Tickets are now available for The Staves at Rescue Rooms!
All Now emerges, bold and bright, from a period of chaos, followed by a period of enforced quiet, for the band. The Staves’ released their third album Good Woman in February 2021, an album of love and loss, written during a disconcerting period of turmoil and pain. “There was a delayed reaction to trauma and these big changes out of your control,” says Jess of the period that came after Good Woman, as the band – like the rest of us – were forced to sit with their thoughts, but also still processing the death of their mother and other seismic changes: Emily taking a backseat on this album (while still contributing vocals on a handful of tracks) to focus on motherhood, while Camilla reckoned with her own mental and physical health issues – chronic pain and a series of operations due to Endometriosis began to take an increasing toll.
Struggling after two years of deep solitude and pain following the release of Good Woman, The Staves did what they know how to do best and got back to writing.

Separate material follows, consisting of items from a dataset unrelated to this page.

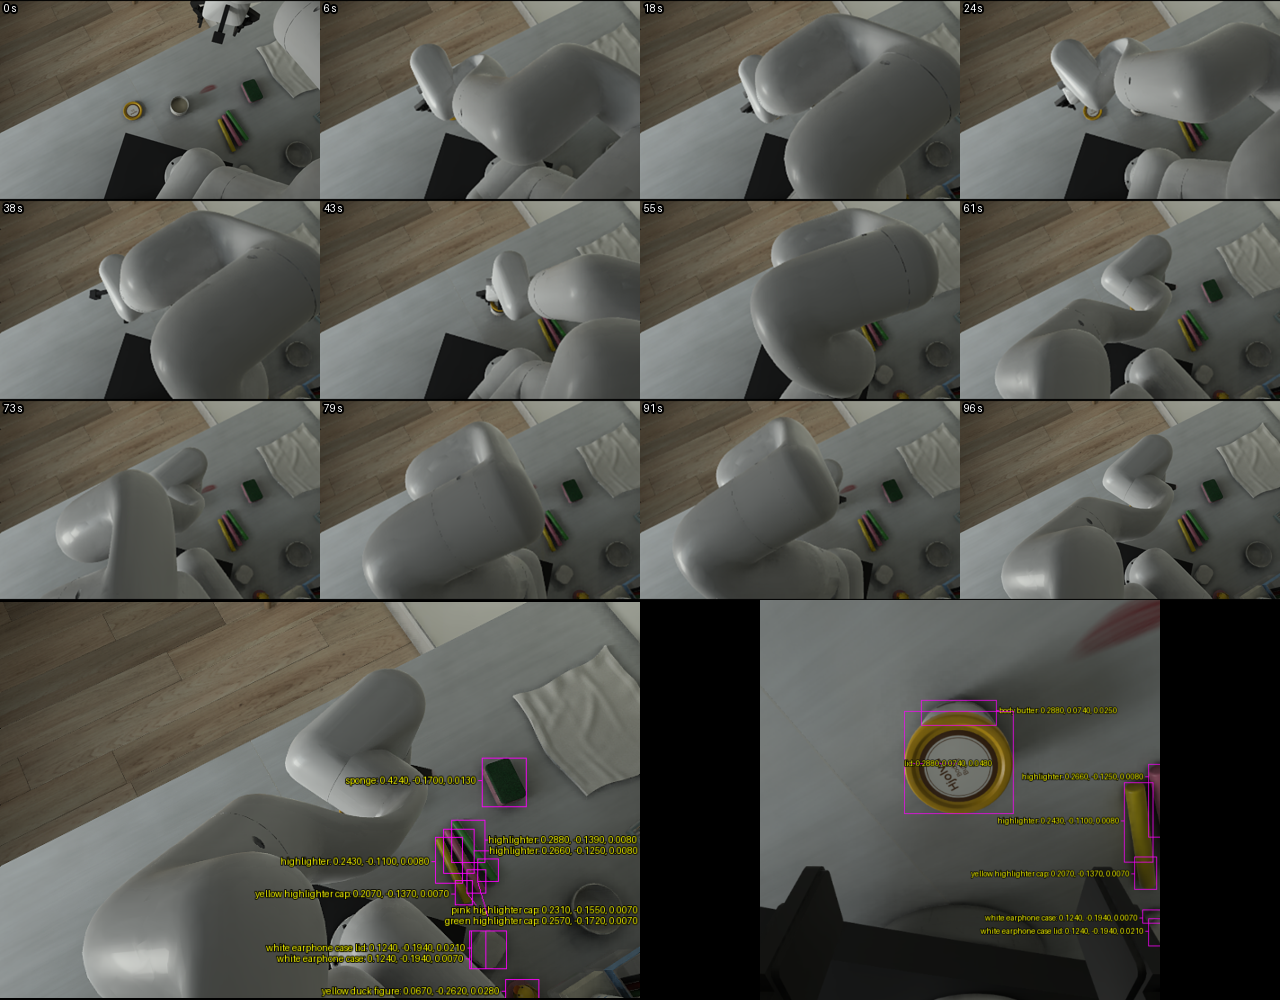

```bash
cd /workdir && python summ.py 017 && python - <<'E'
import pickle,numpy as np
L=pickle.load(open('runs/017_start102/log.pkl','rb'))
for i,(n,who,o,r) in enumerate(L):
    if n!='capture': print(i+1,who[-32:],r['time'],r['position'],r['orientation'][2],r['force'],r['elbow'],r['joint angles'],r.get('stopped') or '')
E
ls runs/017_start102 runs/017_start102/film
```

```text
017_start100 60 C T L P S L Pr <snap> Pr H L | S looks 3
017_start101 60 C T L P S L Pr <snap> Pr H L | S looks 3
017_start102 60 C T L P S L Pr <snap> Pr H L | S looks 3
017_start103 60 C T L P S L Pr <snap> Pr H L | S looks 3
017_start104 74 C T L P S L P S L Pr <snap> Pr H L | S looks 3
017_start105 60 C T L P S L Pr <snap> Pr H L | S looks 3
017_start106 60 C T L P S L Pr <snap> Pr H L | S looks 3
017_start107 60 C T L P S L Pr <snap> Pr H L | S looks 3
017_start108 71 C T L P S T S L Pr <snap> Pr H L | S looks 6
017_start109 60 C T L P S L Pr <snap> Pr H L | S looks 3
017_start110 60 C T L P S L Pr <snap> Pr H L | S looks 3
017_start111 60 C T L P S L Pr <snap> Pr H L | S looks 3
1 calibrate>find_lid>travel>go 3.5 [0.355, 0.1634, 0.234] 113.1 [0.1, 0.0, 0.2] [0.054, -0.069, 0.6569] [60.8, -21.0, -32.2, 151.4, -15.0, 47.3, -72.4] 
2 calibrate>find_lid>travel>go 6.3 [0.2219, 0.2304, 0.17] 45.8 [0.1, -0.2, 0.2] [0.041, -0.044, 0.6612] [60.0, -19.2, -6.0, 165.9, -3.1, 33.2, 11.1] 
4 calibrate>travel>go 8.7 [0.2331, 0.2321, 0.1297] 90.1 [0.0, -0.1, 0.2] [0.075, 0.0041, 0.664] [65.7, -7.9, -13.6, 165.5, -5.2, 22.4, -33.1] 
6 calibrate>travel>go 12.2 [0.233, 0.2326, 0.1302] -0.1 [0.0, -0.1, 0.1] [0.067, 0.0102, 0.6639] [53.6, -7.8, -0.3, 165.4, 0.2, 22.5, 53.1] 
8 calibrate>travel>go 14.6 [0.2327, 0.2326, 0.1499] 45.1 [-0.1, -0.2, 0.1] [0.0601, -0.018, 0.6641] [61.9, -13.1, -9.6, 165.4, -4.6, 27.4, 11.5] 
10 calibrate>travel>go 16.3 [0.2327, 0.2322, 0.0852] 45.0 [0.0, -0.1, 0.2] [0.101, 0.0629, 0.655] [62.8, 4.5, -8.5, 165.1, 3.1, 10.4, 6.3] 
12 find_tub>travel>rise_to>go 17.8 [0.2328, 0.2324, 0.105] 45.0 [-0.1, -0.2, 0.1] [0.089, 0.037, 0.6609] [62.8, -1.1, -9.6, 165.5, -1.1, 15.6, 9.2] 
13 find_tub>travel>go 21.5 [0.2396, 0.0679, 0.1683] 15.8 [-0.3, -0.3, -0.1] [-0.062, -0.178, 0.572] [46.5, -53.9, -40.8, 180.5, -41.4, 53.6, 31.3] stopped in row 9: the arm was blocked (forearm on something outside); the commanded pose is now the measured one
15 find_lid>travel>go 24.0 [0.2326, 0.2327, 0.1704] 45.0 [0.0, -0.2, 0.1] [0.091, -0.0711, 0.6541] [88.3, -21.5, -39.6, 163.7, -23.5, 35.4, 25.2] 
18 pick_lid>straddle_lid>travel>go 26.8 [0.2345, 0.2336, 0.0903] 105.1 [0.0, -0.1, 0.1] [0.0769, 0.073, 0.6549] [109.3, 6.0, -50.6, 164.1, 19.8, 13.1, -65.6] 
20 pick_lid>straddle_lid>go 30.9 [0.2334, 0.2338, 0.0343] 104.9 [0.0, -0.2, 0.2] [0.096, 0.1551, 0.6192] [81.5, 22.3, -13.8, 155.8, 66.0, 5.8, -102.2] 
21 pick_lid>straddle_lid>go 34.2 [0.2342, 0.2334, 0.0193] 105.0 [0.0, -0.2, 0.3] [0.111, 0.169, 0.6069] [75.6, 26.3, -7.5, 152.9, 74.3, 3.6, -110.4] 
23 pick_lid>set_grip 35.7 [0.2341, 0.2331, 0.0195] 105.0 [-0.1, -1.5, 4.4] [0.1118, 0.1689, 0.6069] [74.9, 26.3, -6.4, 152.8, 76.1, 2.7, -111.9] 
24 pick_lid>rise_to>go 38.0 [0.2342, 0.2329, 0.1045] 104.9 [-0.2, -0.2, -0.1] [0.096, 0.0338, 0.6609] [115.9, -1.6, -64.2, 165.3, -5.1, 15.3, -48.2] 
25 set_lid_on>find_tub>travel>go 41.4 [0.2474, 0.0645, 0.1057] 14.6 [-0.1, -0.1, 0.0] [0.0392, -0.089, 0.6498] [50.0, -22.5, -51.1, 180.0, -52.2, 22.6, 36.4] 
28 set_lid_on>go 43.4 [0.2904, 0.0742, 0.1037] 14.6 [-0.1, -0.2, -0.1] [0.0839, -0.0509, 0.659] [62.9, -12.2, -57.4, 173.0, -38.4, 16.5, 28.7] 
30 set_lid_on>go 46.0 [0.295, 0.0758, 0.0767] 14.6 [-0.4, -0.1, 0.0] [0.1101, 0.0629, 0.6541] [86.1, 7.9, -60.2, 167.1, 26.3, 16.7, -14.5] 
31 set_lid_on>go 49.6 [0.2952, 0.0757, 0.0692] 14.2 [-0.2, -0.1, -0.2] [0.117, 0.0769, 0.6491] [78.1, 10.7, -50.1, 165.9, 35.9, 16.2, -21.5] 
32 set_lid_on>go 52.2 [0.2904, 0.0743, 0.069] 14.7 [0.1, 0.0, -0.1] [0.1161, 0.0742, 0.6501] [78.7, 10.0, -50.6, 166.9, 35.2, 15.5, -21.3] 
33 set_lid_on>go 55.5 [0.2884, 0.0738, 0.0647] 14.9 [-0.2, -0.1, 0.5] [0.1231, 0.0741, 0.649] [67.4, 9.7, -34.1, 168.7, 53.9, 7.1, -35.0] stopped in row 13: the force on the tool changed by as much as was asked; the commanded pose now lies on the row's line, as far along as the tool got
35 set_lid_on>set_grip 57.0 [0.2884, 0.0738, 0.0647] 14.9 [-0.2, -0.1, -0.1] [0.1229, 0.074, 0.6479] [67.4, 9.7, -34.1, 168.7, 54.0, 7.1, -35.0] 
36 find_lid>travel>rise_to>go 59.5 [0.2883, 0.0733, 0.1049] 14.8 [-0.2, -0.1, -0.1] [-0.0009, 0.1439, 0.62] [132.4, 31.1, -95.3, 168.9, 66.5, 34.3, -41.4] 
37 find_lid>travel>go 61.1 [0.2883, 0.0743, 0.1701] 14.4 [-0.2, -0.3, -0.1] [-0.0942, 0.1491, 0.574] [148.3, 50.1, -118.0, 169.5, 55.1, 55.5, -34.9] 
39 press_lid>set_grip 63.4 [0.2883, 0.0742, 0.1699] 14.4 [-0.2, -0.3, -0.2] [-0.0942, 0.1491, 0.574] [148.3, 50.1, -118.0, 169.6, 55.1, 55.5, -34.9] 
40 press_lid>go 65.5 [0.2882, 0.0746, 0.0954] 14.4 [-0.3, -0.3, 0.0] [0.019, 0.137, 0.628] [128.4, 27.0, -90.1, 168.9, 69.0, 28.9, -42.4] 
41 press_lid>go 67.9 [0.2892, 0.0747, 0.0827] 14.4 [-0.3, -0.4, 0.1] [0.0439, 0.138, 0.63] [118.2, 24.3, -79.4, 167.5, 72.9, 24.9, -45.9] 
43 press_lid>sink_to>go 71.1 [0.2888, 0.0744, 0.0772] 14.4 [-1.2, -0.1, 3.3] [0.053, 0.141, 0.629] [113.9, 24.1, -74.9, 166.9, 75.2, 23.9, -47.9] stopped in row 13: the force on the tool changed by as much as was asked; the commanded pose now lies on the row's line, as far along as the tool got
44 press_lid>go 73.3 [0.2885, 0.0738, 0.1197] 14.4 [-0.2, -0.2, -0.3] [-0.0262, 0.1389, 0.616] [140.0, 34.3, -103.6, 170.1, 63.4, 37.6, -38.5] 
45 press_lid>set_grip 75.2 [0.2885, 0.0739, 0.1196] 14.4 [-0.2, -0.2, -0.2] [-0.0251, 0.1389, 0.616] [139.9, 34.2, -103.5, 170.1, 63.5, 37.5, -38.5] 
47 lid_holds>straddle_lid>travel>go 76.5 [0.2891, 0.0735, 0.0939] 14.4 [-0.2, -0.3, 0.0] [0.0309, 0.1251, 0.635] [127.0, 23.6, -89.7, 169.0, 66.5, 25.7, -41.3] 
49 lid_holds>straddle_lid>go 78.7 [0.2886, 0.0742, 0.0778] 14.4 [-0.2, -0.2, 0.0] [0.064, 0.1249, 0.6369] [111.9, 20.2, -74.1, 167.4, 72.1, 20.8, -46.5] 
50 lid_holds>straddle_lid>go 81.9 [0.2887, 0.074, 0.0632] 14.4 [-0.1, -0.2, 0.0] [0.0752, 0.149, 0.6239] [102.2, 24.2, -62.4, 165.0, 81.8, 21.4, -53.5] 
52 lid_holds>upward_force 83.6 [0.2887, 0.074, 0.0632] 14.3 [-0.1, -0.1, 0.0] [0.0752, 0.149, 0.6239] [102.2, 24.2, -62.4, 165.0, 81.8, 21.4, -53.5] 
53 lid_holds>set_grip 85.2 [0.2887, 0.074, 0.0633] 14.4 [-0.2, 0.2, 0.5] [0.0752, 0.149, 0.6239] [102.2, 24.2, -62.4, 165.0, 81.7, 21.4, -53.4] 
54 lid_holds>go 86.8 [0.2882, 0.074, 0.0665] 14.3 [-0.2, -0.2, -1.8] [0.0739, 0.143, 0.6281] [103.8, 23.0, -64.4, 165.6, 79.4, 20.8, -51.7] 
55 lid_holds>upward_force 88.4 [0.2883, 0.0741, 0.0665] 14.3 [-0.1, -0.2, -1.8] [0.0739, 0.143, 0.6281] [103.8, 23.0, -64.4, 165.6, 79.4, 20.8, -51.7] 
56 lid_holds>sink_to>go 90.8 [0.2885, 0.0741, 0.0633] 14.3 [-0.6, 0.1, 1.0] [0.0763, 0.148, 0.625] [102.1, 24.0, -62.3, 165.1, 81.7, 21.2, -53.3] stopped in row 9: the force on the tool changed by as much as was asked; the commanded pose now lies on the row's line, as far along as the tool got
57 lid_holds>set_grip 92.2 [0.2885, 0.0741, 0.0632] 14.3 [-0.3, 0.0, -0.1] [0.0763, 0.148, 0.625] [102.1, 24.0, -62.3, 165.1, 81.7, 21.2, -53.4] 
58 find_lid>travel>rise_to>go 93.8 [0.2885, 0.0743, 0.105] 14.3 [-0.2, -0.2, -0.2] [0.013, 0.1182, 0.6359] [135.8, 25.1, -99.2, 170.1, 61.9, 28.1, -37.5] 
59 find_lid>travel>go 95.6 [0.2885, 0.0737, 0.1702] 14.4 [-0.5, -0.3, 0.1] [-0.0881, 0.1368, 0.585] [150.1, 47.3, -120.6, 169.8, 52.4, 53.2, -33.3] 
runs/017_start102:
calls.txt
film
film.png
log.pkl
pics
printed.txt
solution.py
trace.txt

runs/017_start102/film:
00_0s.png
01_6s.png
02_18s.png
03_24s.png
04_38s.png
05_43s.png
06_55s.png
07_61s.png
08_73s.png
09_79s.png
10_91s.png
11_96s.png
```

The idea was to go against most of what they’d been doing for the last few years by going back to basics and focusing almost solely on each other and their guitars as a starting point.
It began with Jess, navigating this new landscape by harnessing her creativity on her own at first in the studio in Hackney at the end of 2022, slowly luring Camilla back to the next chapter of The Staves, before reaching out to super-producer John Congleton (Sharon Van Etten, Angel Olsen), who the band had worked with on Good Woman.
The result? An album as rich and honest as all the most profound music by The Staves scattered across albums for the last decade, calcified here into something special.